If a disorder is caused by the action of the immune system, we feel much better if we disable it. And that’s what these drugs do. But there is a huge price to pay for weakening the immune system. Without an immune system a person has no resistance to cancer or opportunistic infections like pneumonia.
The ‘complication’ causing Glenn Frey’s death was the prescription drugs that had been prescribed for his autoimmune conditions. There are natural, magical, alternatives that he never heard about from his doctors. It didn’t have to happen.
TV personality Deborah Norville said that her mother died prematurely “from Rheumatoid Arthritis.”
With all due respect to Ms Norville, no one dies from RA. Like osteoarthritis and many other non-fatal conditions among the genetically susceptible (e.g., Down’s Syndrome, mental illnesses), RA is more a disorder and less a disease.

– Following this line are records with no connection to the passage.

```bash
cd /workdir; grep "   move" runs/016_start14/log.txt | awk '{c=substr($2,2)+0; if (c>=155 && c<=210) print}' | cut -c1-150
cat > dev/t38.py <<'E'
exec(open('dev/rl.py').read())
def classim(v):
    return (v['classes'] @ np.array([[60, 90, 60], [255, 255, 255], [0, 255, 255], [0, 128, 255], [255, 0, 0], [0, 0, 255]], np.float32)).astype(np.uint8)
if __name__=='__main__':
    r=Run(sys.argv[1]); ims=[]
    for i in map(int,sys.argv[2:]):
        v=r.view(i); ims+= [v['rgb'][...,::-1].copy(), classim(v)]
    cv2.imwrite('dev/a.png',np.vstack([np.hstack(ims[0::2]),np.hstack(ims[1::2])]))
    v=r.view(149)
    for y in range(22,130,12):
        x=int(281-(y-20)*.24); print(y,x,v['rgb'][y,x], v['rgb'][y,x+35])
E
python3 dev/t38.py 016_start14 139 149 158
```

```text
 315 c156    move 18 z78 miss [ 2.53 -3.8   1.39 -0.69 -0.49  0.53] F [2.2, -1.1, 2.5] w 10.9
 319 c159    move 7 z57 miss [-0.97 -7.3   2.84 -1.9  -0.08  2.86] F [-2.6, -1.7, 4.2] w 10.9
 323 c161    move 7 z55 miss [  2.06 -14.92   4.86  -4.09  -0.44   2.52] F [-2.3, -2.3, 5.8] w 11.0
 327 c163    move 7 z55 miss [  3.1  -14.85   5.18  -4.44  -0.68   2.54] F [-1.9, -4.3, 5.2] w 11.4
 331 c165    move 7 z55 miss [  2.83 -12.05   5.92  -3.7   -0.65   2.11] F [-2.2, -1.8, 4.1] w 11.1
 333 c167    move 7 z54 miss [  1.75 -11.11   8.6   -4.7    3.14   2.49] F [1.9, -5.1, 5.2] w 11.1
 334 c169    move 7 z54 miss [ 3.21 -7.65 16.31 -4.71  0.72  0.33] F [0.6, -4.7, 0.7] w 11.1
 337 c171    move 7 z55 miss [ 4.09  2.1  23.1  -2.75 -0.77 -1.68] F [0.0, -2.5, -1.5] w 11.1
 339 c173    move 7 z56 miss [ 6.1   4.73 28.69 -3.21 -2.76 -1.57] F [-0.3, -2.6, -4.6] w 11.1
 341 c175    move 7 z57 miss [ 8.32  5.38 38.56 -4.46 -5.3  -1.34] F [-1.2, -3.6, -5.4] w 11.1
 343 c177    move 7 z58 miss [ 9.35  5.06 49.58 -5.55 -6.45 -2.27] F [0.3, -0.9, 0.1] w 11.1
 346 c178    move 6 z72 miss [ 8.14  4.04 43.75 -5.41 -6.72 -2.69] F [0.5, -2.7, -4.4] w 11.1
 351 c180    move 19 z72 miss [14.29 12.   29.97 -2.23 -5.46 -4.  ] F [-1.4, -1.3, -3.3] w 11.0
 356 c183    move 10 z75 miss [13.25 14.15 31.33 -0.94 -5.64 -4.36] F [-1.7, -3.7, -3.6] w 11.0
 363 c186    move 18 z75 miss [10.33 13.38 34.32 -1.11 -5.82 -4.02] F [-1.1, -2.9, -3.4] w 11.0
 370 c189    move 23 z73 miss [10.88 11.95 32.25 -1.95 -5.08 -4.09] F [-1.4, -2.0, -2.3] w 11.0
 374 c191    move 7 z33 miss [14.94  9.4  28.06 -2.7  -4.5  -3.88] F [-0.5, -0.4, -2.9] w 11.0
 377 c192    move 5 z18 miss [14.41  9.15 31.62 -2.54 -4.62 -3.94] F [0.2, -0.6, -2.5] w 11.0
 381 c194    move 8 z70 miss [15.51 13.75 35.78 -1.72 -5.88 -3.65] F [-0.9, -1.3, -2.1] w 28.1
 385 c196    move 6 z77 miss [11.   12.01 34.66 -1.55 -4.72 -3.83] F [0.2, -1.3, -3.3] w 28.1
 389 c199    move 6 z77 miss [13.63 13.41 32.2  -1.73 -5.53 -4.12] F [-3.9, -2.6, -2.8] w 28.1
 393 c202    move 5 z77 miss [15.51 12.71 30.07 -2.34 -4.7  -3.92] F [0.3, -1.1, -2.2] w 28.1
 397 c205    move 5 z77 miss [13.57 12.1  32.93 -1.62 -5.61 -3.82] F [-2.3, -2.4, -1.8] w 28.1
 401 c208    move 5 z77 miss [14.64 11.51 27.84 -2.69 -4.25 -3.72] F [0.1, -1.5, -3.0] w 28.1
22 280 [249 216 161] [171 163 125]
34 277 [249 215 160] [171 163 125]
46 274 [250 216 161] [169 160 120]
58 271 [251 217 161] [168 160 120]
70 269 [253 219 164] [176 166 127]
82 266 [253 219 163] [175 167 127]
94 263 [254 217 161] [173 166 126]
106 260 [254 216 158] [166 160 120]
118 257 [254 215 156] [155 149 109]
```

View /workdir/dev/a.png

All of us who live with the condition will die ‘with RA’ just as we will die ‘with a liver’, ‘with a brain’, ‘with fingernails.’ RA is not in the same mortality category as diabetes or stroke, leading causes of death listed on death certificates.
Nevertheless, Rheumatoid Arthritis can be a contributing factor to death from other causes, generally inflammation-related, but one is hard pressed to find any records listing RA as a cause of death by itself. In this list of annual causes of mortality, RA is conspicuously absent.
Any number of studies have concluded that those of us with Rheumatoid Arthritis are doomed to die several years before we would otherwise, usually, they say, from cardiovascular disease (CVD). In vanishingly rare instances inflammation resulting from the disease attacks a vital organ like the heart and the patient may die. Even then the cause of death is inflammation officially coded, for example, as ‘pericarditis,’ not Rheumatoid Arthritis.
It’s clear that a major problem is inflammation. But it’s not the only problem. The other big cause of death for us is the drugs we take, both over the counter and prescription.